关 键 词:右美托咪定    高血压    烧伤    血痂植皮术    镇静
收稿时间:2018-07-04

Efficacy of Dexmedetomidine for sedation in tangential excision and skin grafting for burn injury
Institution:Department of Anesthesiology, the First People's Hospital of Huzhou, Huzhou, Zhejiang 313000, China
Abstract:Objective To investigate the clinical efficacy of Dexmedetomidine for sedation in tangential excision and skin grafting for burn treatment. Methods A total of 60 hypertension patients with burns undergoing tangential excision and skin grafting in our hospital from January 2014 to December 2017 were enrolled into this study and randomly divided into control group and treatment group with 30 patients in each group. All the selected patients were administrated with 0.5 mg penehyclidine hydrochloride intravenously 20 minutes before surgery. The control group received the routine surgical anesthesia, while the treatment group received intravenous injection of dexmedetomidine 15 min before the surgery on the basis of routine anesthesia. Results The level of sedation scores at 10 minutes after induction in the treatment group was higher than that in the control group, the oxygen saturation in the treatment group was lower than that in the control group, however, the respiratory rate in the treatment group was higher than that in the control group, the differences were statistically significant (all P<0.05). The maintenance dose of propofol per unit time was (3.9±0.8) mg/ (kg·h) in the control group, and (1.7±0.4) mg/ (kg·h) in the treatment group, of ketamine was (3.5±0.6) mg/ (kg·h) in the control group and (1.4±0.3) mg/ (kg·h) in the treatment group, respectively, the difference was statistically significant (all P<0.05). During the excision of the scab, skin harvest and skin grafting, the heart rate and systolic blood pressure in the treatment group was significantly lower than those in the control group, and the difference was statistically significant (all P<0.05). The incidence of adverse reactions in the treatment group was significantly lower than that in the control group, the l wake-up time after surgery was significantly shorter than that in the control group, and the differences was statistically significant (all P<0.05).

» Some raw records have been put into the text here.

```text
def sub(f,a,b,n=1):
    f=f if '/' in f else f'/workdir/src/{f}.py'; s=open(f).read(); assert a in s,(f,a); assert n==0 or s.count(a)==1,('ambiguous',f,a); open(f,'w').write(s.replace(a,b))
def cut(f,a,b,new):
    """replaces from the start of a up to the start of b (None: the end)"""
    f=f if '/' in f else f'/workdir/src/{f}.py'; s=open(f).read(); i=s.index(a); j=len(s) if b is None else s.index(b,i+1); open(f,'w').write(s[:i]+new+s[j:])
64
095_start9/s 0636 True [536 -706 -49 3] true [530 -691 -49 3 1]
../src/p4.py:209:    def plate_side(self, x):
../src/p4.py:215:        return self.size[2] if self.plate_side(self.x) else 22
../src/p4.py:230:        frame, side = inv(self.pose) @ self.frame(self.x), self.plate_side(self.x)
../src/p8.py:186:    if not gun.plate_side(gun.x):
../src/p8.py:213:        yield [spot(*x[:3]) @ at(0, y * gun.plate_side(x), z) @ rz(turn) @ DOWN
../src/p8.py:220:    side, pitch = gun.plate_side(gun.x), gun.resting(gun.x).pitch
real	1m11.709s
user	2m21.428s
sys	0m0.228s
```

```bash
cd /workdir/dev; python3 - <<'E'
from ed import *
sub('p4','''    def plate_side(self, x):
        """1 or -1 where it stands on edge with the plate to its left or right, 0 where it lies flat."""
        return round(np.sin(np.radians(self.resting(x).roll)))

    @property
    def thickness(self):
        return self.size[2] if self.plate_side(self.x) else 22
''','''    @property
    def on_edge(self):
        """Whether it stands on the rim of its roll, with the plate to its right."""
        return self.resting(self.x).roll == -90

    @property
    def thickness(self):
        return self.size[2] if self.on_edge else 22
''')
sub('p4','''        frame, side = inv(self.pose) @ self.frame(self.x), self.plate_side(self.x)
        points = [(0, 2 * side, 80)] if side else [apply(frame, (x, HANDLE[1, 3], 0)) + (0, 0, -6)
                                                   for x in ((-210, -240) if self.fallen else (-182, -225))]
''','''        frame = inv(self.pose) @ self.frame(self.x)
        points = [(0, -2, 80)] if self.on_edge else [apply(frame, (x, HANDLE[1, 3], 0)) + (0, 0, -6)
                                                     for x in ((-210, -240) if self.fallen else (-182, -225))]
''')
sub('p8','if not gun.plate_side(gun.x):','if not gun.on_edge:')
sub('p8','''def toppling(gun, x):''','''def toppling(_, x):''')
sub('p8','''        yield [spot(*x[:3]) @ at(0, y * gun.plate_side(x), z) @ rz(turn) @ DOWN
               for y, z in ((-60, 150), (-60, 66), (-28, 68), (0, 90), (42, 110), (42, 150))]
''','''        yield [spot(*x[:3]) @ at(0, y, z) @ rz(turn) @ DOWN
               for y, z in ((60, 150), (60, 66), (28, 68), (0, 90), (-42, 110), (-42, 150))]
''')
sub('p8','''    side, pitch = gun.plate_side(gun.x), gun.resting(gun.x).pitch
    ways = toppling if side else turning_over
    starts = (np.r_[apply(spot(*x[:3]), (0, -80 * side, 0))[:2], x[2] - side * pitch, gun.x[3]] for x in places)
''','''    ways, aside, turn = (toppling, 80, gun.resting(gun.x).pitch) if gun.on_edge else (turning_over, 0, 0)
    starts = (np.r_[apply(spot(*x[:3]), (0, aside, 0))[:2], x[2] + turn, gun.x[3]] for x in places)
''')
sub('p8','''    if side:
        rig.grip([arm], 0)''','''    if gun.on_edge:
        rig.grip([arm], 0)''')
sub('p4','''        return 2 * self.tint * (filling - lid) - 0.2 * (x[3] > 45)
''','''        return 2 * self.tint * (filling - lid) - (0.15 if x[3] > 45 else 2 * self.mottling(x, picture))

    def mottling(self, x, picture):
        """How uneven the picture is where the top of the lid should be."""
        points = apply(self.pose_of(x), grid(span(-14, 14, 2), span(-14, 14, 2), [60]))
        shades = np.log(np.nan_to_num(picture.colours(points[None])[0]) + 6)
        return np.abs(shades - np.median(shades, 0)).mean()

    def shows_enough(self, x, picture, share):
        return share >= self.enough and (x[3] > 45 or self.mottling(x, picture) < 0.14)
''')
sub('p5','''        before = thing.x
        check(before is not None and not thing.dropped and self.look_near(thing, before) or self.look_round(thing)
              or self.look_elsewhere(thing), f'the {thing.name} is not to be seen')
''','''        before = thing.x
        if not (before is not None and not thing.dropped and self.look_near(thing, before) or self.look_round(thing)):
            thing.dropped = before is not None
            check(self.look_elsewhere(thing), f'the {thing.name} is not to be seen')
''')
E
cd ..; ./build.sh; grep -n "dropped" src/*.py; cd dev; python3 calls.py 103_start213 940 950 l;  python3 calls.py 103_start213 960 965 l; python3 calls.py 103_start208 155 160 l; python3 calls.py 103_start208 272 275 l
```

The surgery duration of the control group and the treatment group were (151.6±71.3) min and (161.8±69.3) min, respectively, with no significant difference (P>0.05). Conclusion The intravenous infusion of dexmedetomidine can save the dose of propofol and ketamine on the base of sedation. The hemodynamics and respiration of the patients keep stablely during the operation. It can also shorten the waking-up time and decrease the incidence of adverse reaction.